Rommel, as Ryan shows him, was a pragmatist but not a democrat. He did not feel uncomfortable at the desk of a duke in the requisitioned chateau of one of the greatest wits in the French language. The Allied commander, American General Dwight David Eisenhower had a very different style from the German Field Marshal. Yet when Ryan introduces Eisenhower, a dozen pages later, Ryan does not have to tell us that. He shows it:

 

In a rain-lashed wood two miles from the naval head-quarters at Southwick House, the American who had to make that great decision wrestled with the problem and tried to relax in his sparsely furnished three-and-a-half-ton trailer. Although he could have moved into more comfortable quarters at the big, sprawling Southwick House, Eisenhower had decided against it. He wanted to be as close as possible to the ports where his troops were loading. Several days before he had ordered a small compact battle headquarters set up — a few tents for his immediate staff and several trailers, among them his own, which he had long ago named “my circus wagon.”

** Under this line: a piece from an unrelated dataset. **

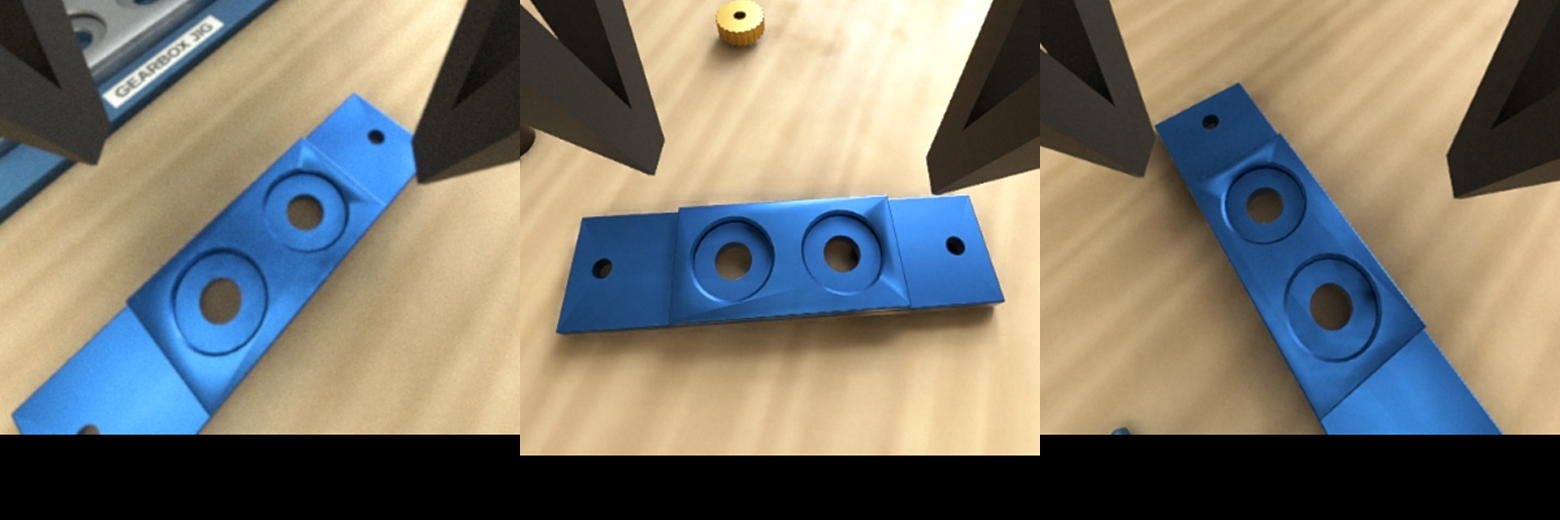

Eisenhower’s trailer, a long, low caravan somewhat resembling a moving van, had three small compartments serving as bedroom, living room and study. Besides these, neatly fitted into the trailer’s length was a tiny galley, a miniature switchboard, a chemical toilet and, at one end, a glass-enclosed observation deck. But the Supreme Commander was rarely around long enough to make full use of the trailer. He hardly ever used the living room or the study; when staff conferences were called he generally held them in a tent next to the trailer. Only his bedroom had a “lived-in” look. It was definitely his: There was a large pile of Western paperbacks on the table near his bunk, and here, too, were the only pictures — photographs of his wife, Mamie, and his twenty-one-year-old son, John, in the uniform of a West Point cadet.

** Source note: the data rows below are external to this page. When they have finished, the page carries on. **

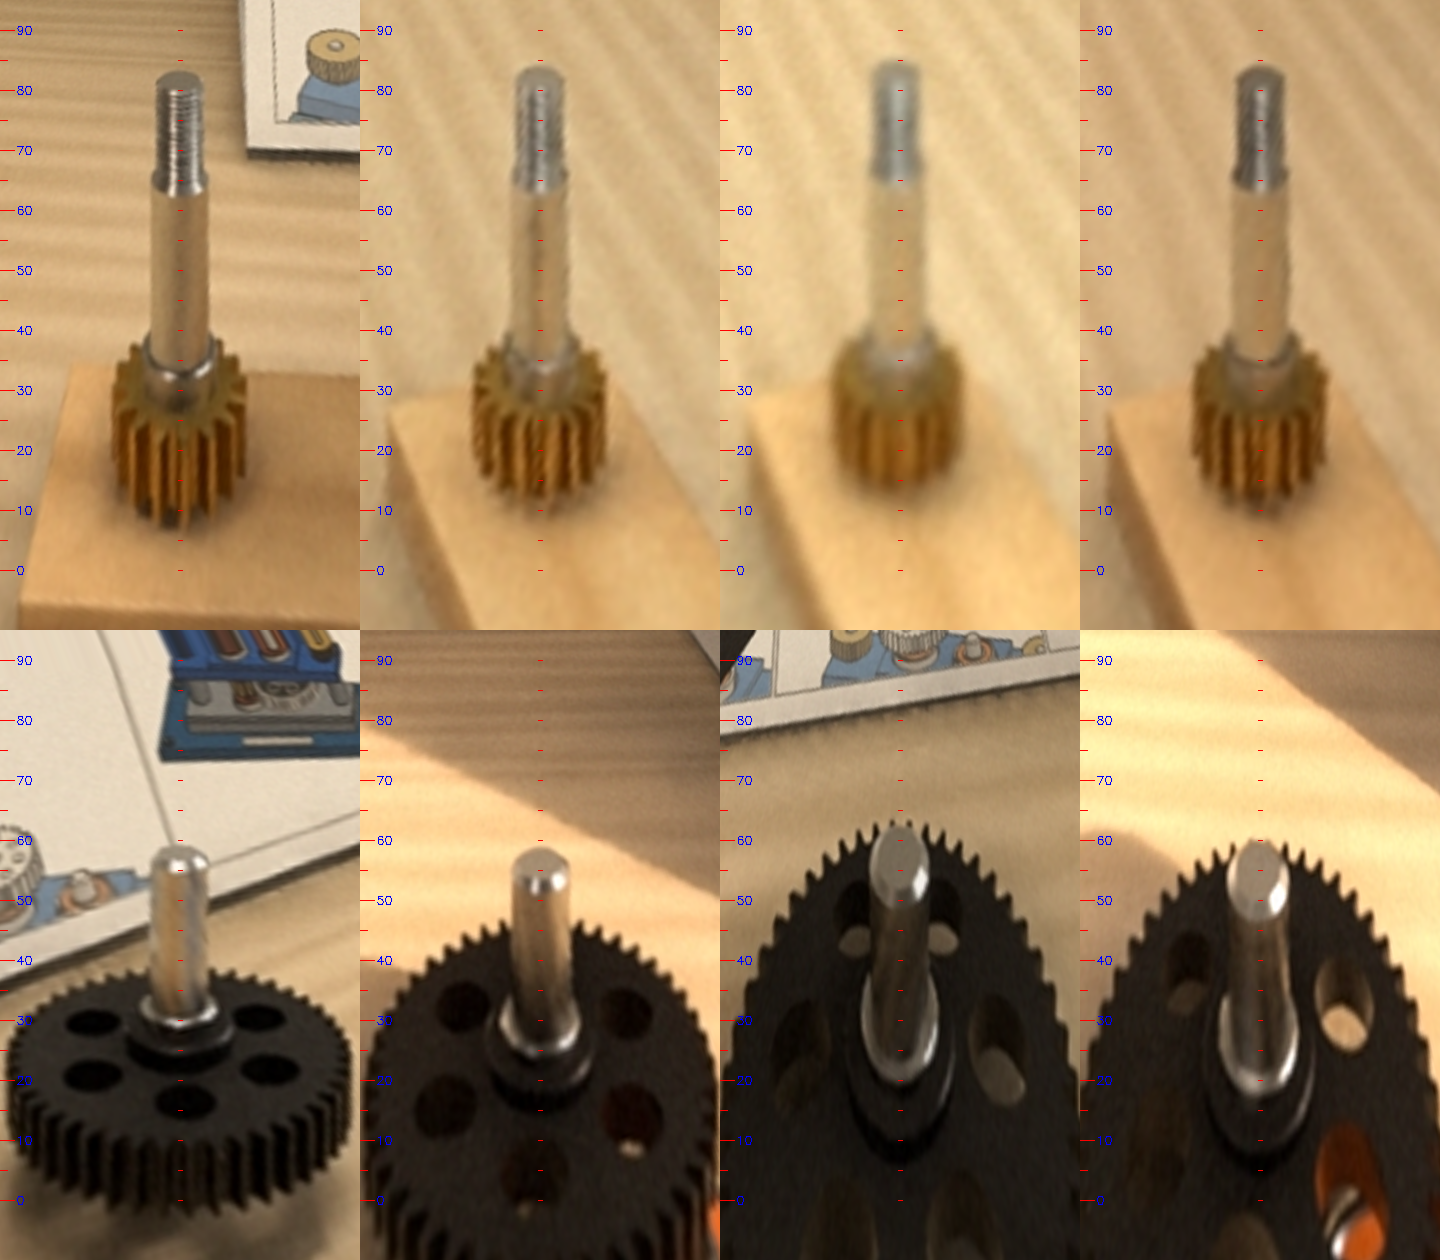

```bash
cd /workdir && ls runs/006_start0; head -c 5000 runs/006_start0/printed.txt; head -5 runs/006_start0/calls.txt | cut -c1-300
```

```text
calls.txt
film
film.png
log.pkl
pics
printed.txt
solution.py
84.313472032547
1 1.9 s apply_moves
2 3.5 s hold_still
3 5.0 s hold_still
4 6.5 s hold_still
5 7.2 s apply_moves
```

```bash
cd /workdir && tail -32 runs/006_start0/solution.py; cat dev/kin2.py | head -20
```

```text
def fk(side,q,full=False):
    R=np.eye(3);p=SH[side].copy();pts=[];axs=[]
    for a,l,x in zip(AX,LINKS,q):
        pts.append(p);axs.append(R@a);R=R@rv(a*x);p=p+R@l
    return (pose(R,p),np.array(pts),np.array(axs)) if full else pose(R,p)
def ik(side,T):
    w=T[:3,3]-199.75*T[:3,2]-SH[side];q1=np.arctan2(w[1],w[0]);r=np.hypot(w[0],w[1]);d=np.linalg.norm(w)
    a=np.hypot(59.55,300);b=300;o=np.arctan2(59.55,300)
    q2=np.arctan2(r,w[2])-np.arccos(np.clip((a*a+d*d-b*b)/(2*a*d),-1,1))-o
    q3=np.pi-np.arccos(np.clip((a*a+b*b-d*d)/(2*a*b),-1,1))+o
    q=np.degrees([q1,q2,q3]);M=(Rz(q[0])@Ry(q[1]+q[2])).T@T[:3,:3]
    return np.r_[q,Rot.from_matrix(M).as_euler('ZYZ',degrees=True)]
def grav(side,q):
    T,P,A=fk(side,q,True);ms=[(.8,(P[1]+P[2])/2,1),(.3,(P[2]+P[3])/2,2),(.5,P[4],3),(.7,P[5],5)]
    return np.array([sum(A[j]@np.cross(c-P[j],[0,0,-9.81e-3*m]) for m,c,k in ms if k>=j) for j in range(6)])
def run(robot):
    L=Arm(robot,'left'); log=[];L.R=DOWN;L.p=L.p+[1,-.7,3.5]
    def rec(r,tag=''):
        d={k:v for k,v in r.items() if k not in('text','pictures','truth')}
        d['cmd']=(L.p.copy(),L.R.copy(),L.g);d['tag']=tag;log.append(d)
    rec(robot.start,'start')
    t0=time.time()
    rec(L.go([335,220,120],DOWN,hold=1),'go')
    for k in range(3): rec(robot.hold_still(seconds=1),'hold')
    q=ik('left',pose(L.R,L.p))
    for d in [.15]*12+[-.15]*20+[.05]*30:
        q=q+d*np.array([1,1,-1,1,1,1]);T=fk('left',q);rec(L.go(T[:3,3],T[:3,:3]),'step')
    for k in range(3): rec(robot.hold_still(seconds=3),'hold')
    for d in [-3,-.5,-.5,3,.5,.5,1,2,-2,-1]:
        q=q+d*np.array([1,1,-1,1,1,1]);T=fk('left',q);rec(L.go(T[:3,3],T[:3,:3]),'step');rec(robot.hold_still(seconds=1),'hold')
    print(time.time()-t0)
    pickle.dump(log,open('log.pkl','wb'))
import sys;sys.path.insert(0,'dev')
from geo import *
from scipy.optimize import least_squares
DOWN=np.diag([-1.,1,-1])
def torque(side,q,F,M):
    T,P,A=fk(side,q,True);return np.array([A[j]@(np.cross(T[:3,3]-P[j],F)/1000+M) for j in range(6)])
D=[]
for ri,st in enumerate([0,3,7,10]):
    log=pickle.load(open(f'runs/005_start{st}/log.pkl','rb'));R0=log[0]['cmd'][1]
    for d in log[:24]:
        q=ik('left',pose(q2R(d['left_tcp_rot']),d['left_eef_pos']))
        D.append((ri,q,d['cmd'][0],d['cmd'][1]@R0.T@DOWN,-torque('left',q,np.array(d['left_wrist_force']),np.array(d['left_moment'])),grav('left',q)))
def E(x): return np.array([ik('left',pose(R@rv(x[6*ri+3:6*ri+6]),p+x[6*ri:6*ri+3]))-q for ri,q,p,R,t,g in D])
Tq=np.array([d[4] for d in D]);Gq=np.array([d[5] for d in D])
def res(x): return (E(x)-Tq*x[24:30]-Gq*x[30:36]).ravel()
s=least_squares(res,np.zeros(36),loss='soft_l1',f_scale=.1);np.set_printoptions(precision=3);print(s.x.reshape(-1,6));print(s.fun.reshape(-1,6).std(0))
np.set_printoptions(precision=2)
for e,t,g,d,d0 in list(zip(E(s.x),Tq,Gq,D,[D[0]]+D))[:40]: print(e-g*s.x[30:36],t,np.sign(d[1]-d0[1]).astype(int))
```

From this trailer Eisenhower commanded almost three million Allied troops.

These details pack a visual and emotional punch. Ryan was a mythmaker, telling a tale for an age of heroes. When The Longest Day appeared in 1959, Eisenhower, the victor of D-Day, was President and the American century was at its zenith. Around ten years later, when I first saw the film, Vietnam and the furies of the Sixties were upon us.

Yet furies can be tamed by words. We need myths to live by and D-Day is one of them, as deathless as Troy or Agincourt. When he called it the longest day, Ryan was a prophet.

 

Barry Strauss is the author of The Death of Caesar: The Story of History’s Most Famous Assassination.